Study on Water Spontaneous Imbibition Migration Law and Occurrence Characteristics in Coal-Seam Water-Injection Process
摘要
Spontaneous imbibition (SI) is a crucial process in coal-seam water-injection, exerting a significant influence on the effectiveness of water injection. The migration law and occurrence characteristics of water within coal pores during SI remain unclear, and existing models fail to characterize imbibition behavior within coal with a complex pore structure. In this study, two coal types with bedding angles of 0°, 45°, and 90° were selected for SI experiments. Water migration and occurrence characteristics were elucidated using contact angle measurements and nuclear magnetic resonance (NMR) imaging analyzers.
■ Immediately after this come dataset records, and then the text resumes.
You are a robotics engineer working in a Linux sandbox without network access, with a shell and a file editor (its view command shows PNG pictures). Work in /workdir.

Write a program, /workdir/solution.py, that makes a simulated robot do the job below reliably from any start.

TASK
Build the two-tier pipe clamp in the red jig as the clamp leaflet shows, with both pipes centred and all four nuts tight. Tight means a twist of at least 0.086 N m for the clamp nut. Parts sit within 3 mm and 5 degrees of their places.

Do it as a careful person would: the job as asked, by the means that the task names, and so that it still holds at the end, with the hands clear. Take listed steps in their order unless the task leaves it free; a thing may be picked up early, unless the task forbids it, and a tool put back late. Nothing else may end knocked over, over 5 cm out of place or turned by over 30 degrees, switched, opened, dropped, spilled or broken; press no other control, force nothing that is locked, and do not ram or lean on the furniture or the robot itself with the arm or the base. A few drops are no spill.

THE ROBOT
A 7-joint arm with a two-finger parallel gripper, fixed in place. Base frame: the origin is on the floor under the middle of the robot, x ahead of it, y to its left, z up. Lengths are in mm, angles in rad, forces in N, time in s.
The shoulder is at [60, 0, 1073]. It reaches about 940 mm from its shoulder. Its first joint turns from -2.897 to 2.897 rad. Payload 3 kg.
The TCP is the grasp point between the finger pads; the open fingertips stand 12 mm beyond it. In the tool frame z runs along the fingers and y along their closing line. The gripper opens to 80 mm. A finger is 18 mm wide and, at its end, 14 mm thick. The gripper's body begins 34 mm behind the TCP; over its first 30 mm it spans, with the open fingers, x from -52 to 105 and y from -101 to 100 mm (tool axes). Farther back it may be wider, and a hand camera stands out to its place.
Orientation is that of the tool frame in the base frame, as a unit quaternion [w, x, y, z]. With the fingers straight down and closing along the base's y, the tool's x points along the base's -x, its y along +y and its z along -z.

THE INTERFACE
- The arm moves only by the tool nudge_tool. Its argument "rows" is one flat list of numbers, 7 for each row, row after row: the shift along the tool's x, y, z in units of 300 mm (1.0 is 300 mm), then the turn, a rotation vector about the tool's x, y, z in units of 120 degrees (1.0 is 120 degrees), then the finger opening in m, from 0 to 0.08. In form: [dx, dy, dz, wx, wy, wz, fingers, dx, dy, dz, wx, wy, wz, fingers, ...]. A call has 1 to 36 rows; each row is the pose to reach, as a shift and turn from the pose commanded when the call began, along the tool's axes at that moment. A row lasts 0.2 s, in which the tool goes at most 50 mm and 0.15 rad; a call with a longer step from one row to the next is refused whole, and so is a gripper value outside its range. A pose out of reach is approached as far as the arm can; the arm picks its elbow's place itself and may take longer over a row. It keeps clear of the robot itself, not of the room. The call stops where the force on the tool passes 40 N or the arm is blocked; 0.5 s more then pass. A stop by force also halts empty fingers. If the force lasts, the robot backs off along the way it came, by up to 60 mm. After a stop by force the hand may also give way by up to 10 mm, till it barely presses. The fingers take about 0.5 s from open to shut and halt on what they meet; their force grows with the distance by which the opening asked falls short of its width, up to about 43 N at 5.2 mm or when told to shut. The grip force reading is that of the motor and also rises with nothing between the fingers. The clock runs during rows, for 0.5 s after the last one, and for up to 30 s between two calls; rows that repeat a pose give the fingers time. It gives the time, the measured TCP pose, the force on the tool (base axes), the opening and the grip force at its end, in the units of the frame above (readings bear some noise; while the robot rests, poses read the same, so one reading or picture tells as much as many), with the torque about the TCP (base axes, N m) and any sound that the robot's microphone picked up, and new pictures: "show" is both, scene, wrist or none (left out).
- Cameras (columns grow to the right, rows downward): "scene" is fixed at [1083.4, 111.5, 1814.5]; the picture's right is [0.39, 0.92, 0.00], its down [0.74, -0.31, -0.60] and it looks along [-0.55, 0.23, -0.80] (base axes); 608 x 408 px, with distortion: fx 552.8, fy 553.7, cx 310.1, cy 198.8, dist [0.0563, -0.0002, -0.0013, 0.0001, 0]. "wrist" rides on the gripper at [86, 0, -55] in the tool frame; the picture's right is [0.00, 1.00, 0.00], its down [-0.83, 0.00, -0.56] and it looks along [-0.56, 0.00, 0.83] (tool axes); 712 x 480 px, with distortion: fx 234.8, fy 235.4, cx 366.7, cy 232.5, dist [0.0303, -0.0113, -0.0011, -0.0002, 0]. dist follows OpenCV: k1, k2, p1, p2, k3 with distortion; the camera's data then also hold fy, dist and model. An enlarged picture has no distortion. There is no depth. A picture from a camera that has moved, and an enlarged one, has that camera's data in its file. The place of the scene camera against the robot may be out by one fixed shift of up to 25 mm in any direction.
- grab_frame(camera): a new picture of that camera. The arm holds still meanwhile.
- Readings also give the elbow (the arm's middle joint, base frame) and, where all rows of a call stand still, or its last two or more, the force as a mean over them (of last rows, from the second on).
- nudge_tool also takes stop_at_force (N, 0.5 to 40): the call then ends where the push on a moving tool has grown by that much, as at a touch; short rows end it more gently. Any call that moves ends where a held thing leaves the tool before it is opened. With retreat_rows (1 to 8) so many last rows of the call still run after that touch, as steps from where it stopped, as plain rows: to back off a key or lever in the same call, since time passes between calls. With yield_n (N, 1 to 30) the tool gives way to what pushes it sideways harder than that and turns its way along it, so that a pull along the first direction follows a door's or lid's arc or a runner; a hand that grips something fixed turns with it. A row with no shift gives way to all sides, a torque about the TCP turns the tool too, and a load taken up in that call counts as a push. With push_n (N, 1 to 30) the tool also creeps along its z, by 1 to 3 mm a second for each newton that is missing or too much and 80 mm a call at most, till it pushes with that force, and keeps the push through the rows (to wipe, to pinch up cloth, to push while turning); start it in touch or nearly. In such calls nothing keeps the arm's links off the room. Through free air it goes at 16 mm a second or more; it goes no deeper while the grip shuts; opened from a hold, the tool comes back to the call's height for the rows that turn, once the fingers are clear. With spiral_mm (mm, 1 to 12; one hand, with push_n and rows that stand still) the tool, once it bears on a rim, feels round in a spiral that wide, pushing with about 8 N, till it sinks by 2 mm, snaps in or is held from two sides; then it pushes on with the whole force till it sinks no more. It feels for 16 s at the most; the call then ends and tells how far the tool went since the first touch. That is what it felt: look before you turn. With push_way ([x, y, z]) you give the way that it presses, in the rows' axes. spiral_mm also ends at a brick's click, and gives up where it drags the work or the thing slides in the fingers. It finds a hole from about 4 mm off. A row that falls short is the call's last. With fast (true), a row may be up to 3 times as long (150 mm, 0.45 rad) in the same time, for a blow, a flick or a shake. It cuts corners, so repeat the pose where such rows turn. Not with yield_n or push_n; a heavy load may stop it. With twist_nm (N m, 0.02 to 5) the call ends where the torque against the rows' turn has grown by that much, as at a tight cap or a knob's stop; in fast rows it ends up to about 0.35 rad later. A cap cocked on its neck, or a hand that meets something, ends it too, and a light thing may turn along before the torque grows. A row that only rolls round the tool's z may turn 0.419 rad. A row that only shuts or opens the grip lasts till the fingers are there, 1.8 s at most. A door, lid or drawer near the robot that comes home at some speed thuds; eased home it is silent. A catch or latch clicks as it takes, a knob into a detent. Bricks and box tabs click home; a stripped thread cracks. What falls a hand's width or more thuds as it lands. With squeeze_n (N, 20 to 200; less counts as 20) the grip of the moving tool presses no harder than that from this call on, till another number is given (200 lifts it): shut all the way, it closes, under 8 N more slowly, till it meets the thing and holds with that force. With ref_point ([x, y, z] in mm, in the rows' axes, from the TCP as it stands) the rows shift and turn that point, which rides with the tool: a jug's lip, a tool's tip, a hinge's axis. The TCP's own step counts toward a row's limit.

A pore-fracture-bedding coupled kinetic model was established based on NMR relaxation principles. The results indicated that water content follows binomial-correlated exponential growth over time. The process was divided into three stages by imbibition rate and bedding effects: rapid imbibition, slow diffusion, and stable saturation. Seepage pores and fractures constituted primary water reservoirs, while adsorption pores facilitate inter-regional water exchange. The imbibition capacity of bituminous coal was approximately twice that of anthracite, with wetting front propagation along bedding planes, whereas anthracite shows non-directional distribution. Bedding angle dictated wetting extent and spatial heterogeneity, with imbibition height and water content ordered as 0° < 45° < 90°. The standard deviations and multifractal parameters for 0° and 90° specimens exceeded those of 45°, confirming that boreholes drilled parallel/perpendicular to bedding significantly increase water distribution heterogeneity. The proposed kinetic model accurately describes imbibition behavior in pore-fracture-bedding coupled coal. This work advances understanding of SI mechanisms and provides theoretical support for safe water-injection and gas hazard prevention in deep coal seams.